Dr Murphy : En raison des risques pour la mère et le bébé, il s’agit d’une population de patientes doublement difficile pour la délivrance d’une anticoagulation sûre et efficace. Il convient de noter que si des recommandations fondées sur des preuves concernant l’anticoagulation pendant la grossesse ont été publiées, elles sont principalement basées sur des études d’observation et l’extrapolation de données provenant de patientes non enceintes. Toutes les principales lignes directrices fondées sur des données probantes recommandent l’HBPM comme anticoagulant privilégié pour les femmes enceintes.

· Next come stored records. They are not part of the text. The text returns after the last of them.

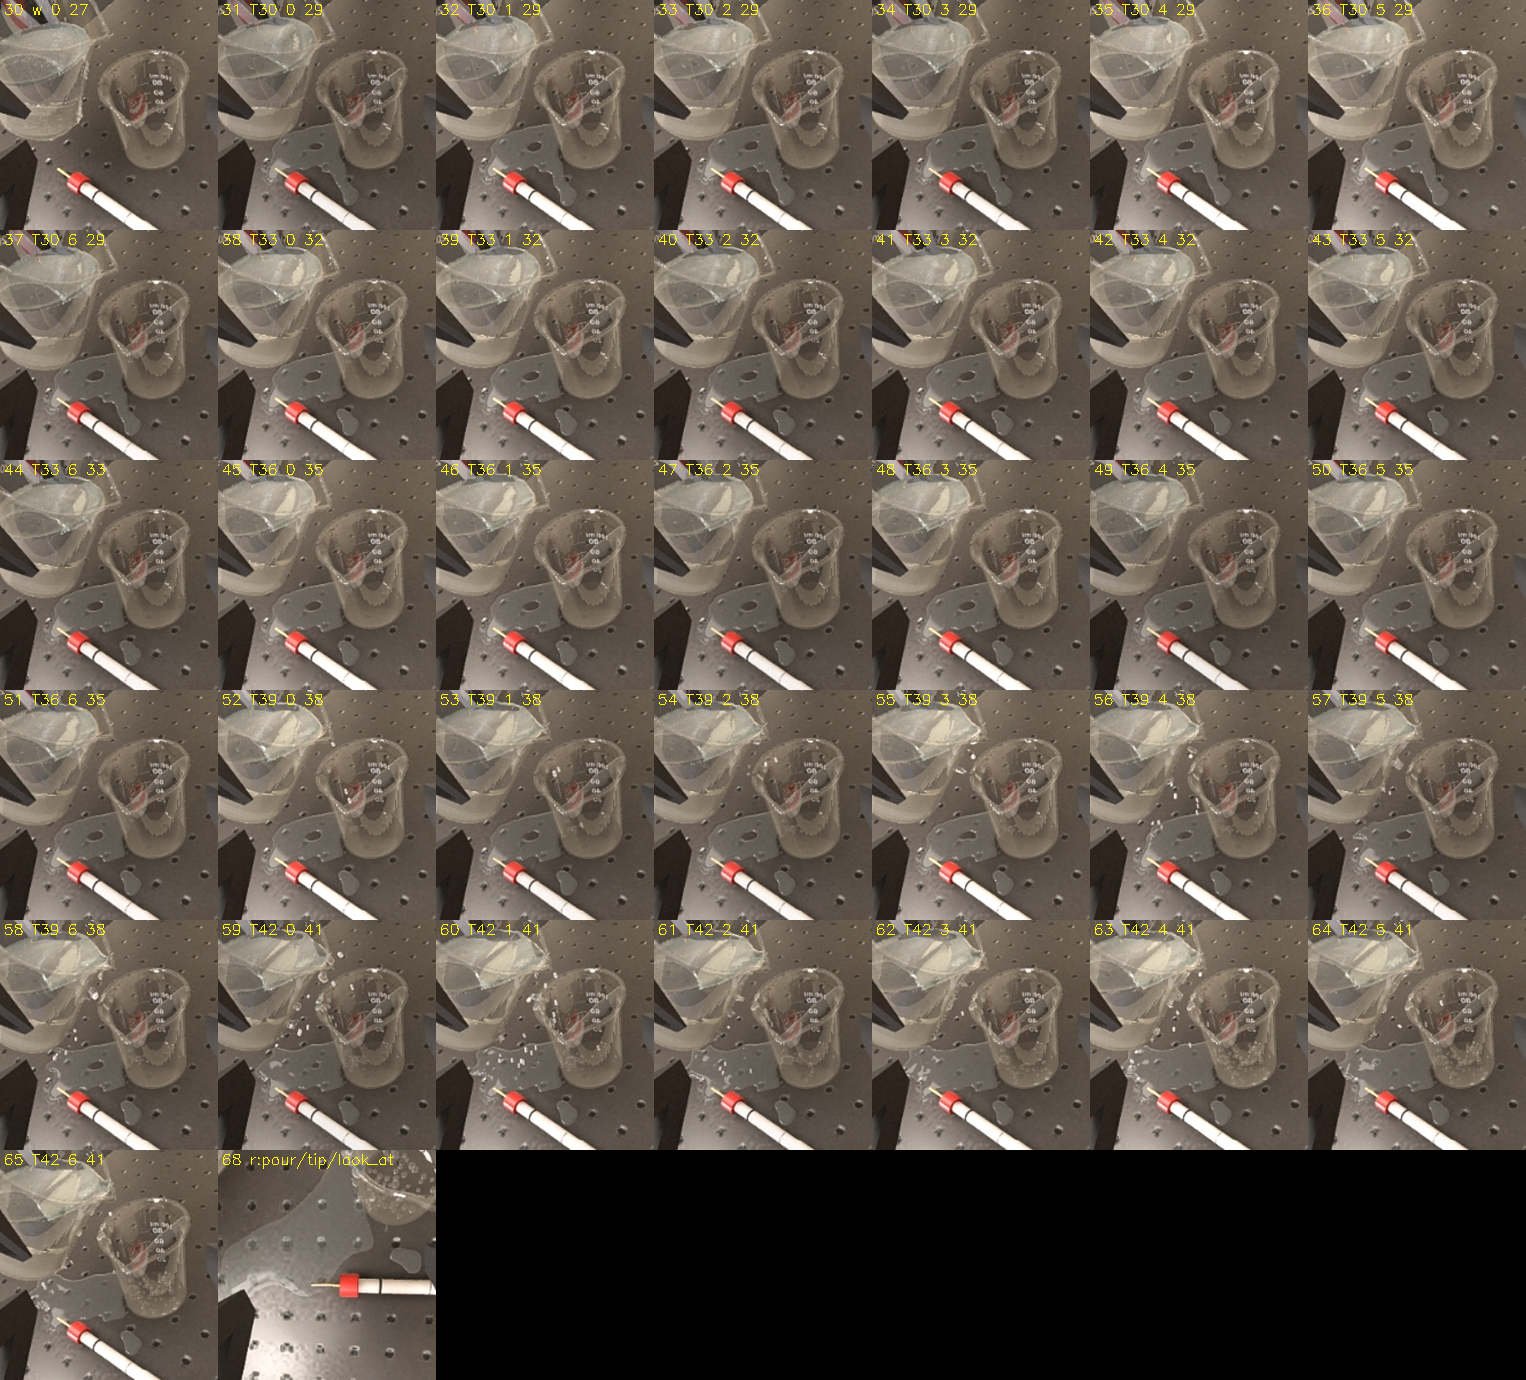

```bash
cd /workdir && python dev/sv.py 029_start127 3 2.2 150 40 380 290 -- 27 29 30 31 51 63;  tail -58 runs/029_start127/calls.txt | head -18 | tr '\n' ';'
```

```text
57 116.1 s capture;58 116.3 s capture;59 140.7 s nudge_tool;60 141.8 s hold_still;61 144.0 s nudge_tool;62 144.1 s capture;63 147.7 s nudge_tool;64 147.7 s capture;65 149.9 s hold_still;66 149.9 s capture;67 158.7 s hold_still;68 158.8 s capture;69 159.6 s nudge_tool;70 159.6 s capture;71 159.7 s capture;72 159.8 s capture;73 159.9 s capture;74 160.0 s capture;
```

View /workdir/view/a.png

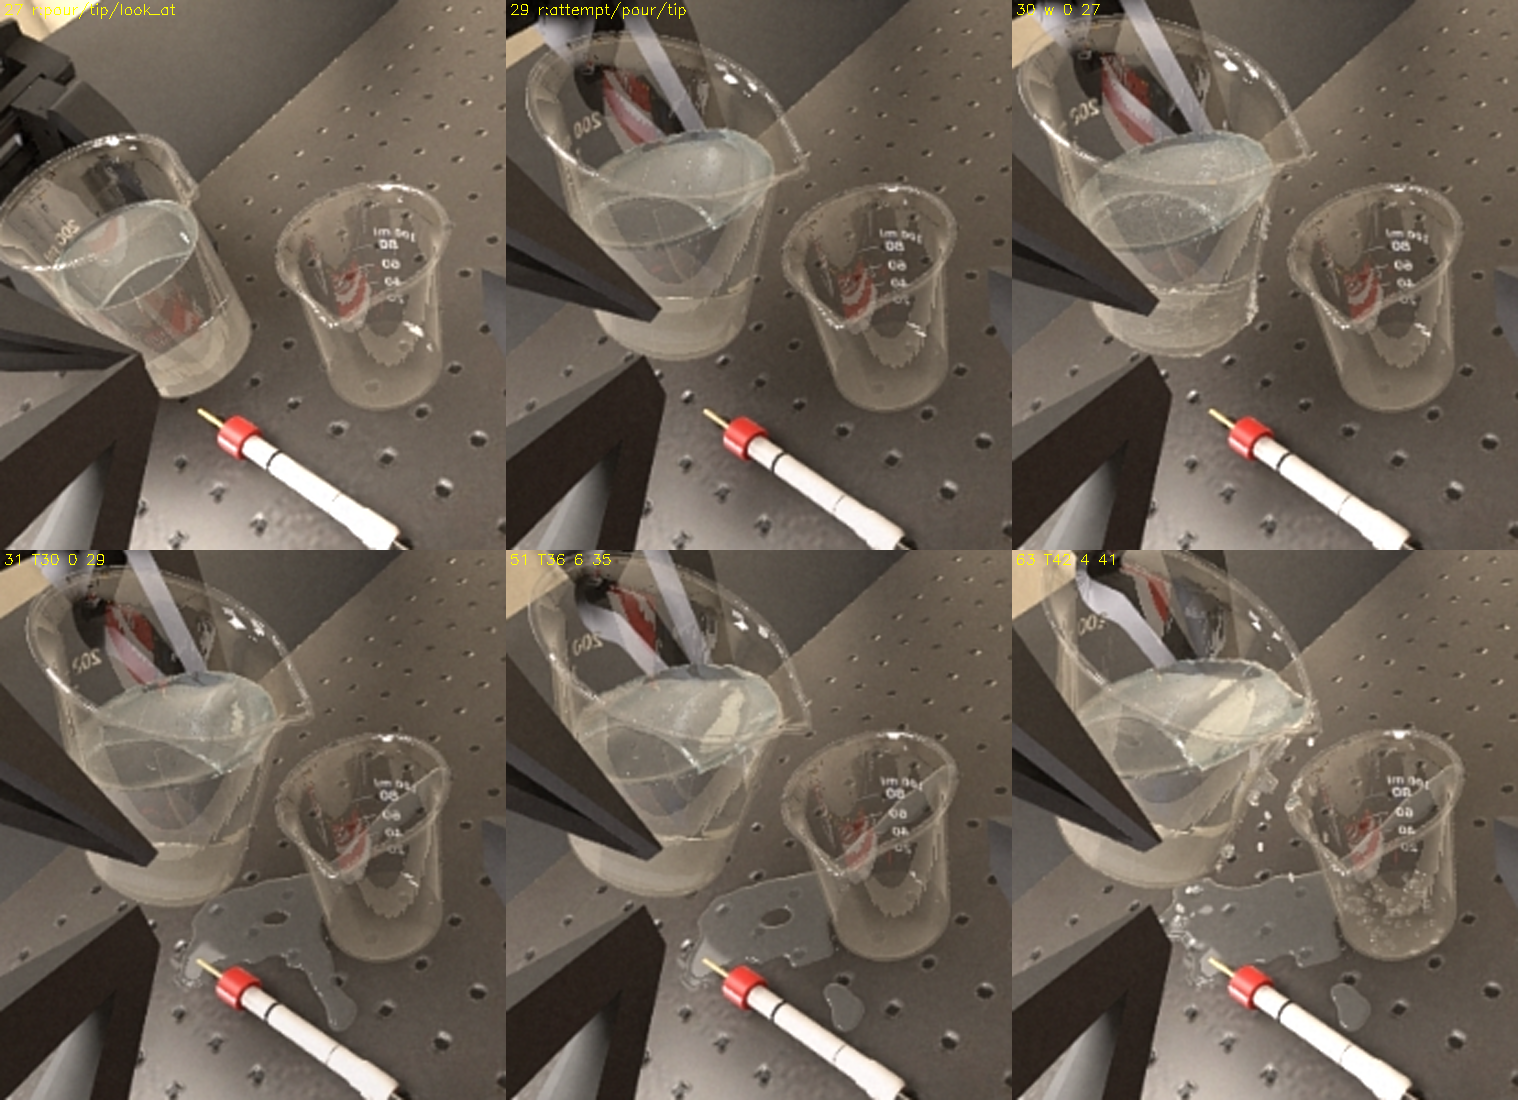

Les HBPM et l’HNF traversent toutes deux le placenta et sont donc sans danger pour le fœtus. L’HBPM comporte un risque plus faible d’ostéoporose et de thrombocytopénie induite par l’héparine (TIH) et est préférée pour les femmes enceintes. Docteur Connors, êtes-vous d’accord avec cette recommandation ?
Dr. Connors : De manière générale, oui. Dans l’ensemble, tout le monde est d’accord pour dire que les anticoagulants oraux directs (DOAC) ne doivent pas être utilisés pendant la grossesse. Ce sont de très petites molécules qui traversent probablement le placenta.
Dr Murphy : De plus, il n’y a pas de données de sécurité ou d’efficacité disponibles pour les femmes enceintes car elles ont été exclues de tous les essais sur les DOAC.
Dr. Connors : Parmi les options restantes (warfarine ou HBPM), je suis d’accord pour dire que l’HBPM est préférable. Contrairement à l’HBPM et à l’UHF, la warfarine traverse le placenta ; lorsque la mère reçoit une anticoagulation, le bébé aussi. Cela peut être une préoccupation selon le stade de la grossesse. La warfarine étant un agent tératogène, si la mère en prend pendant l’embryogenèse, il y a un risque d’anomalies fœtales. De plus, l’utilisation de la warfarine est associée à un risque accru de fausse couche spontanée, d’anomalies craniofaciales, de saignements fœtaux et d’autres résultats indésirables.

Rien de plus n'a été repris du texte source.